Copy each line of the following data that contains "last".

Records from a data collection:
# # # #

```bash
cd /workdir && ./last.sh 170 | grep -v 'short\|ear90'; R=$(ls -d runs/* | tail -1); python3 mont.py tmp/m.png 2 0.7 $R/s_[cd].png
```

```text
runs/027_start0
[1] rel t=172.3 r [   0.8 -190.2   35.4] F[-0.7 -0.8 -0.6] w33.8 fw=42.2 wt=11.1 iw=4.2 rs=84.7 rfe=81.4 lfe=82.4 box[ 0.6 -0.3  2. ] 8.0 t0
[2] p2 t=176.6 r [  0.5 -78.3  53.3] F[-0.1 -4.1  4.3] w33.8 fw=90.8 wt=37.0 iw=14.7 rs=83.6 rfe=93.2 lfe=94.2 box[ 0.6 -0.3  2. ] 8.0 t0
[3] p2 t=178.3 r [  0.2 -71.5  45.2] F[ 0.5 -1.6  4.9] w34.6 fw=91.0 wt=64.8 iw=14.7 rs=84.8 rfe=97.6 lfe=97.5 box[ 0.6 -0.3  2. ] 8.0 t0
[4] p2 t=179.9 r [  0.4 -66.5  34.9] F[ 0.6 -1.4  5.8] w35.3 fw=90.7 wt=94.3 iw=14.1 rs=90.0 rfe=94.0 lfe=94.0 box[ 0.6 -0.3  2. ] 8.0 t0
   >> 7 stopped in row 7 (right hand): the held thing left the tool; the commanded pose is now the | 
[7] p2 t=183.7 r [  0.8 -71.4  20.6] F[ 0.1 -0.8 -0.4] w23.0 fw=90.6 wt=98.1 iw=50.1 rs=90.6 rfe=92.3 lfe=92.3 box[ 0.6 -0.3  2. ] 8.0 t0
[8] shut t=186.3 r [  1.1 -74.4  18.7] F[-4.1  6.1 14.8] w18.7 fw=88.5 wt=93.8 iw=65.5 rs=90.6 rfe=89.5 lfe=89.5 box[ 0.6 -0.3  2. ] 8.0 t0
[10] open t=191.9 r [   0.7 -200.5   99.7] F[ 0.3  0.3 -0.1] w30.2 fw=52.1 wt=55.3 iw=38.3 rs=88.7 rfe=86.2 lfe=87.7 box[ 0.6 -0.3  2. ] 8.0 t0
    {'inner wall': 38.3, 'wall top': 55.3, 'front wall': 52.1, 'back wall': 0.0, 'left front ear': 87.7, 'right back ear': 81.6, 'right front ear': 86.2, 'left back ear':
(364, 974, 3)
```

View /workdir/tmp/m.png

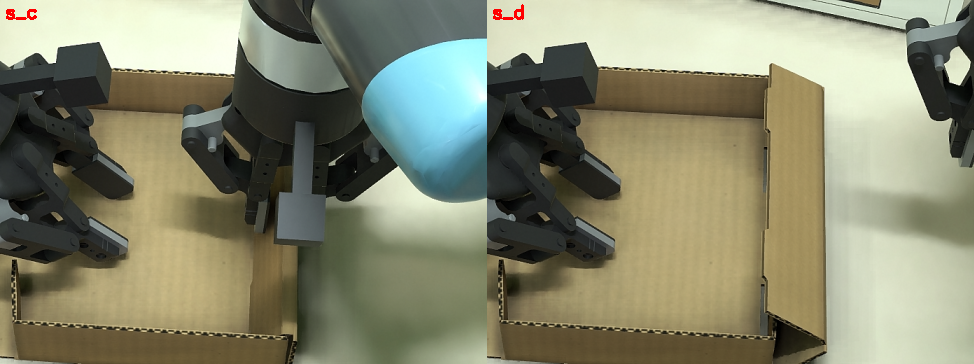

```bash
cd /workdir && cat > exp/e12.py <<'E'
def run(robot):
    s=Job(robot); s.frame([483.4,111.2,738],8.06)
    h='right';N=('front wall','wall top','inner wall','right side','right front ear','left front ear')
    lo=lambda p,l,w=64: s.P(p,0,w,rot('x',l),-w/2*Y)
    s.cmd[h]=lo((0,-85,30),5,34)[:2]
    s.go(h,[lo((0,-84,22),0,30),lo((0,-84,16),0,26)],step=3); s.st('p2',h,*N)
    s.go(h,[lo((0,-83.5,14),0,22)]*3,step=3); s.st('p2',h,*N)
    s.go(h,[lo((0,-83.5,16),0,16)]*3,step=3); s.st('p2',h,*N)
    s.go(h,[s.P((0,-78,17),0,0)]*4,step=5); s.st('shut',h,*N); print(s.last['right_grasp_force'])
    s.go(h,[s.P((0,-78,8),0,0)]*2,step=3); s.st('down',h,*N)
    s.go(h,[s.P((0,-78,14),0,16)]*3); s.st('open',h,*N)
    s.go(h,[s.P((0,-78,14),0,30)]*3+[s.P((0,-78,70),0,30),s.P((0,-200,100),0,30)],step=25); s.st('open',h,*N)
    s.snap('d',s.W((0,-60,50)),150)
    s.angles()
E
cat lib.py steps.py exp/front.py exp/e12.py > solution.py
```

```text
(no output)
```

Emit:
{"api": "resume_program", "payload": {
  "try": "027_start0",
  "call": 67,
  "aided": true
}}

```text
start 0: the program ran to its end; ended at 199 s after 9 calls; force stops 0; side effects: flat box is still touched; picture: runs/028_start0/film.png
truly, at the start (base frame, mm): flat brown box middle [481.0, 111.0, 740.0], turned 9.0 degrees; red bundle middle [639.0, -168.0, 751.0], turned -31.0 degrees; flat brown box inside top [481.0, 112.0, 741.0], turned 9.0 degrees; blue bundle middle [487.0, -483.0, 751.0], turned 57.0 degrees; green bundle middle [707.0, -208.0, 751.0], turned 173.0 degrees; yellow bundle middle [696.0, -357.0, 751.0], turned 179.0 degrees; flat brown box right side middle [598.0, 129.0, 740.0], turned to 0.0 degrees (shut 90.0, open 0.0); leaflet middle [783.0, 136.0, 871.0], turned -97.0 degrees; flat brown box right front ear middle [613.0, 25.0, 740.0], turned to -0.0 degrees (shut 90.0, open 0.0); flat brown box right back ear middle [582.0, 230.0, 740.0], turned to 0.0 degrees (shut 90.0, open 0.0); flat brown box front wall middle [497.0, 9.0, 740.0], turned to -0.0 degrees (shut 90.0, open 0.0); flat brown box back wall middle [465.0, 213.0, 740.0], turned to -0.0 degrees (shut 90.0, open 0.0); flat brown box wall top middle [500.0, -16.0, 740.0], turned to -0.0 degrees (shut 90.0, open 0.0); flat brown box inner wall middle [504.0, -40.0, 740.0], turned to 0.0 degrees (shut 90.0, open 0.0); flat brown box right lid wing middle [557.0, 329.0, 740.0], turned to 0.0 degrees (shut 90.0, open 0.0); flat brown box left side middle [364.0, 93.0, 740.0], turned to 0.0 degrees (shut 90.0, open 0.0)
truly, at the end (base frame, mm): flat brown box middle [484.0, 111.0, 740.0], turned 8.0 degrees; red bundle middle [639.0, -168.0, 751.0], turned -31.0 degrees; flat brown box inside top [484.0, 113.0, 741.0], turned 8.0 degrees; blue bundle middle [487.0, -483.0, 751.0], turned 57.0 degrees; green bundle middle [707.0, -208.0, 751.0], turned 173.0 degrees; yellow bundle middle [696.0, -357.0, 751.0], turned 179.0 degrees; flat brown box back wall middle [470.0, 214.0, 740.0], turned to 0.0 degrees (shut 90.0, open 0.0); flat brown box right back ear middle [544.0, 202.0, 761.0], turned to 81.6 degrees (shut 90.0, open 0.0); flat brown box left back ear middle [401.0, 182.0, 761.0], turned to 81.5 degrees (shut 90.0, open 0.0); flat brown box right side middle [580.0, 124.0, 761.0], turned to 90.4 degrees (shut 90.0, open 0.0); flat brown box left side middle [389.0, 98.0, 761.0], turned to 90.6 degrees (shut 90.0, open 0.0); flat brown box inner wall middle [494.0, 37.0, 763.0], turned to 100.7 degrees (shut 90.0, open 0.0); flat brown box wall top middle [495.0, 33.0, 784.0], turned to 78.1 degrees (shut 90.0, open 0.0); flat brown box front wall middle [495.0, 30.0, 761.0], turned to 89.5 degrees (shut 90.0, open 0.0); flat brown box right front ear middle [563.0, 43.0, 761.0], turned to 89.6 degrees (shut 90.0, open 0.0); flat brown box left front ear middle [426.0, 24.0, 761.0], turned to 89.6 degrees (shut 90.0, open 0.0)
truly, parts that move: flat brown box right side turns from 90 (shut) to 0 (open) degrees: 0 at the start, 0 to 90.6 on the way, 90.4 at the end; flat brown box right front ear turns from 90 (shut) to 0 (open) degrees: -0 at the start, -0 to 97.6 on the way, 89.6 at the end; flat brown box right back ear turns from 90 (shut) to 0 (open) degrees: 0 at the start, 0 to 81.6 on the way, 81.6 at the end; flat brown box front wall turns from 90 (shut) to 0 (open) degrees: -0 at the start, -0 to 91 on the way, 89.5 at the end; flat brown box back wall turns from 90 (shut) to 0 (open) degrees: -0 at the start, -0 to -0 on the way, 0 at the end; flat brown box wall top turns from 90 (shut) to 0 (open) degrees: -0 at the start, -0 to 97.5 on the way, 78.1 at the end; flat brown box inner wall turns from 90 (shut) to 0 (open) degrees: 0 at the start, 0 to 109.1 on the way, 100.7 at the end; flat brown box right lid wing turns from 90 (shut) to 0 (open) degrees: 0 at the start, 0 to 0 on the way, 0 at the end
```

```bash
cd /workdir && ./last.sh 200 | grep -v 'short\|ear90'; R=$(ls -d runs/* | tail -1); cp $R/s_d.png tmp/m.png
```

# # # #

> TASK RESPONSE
cd /workdir && ./last.sh 170 | grep -v 'short\|ear90'; R=$(ls -d runs/* | tail -1); python3 mont.py tmp/m.png 2 0.7 $R/s_[cd].png
    s.go(h,[s.P((0,-78,17),0,0)]*4,step=5); s.st('shut',h,*N); print(s.last['right_grasp_force'])
cd /workdir && ./last.sh 200 | grep -v 'short\|ear90'; R=$(ls -d runs/* | tail -1); cp $R/s_d.png tmp/m.png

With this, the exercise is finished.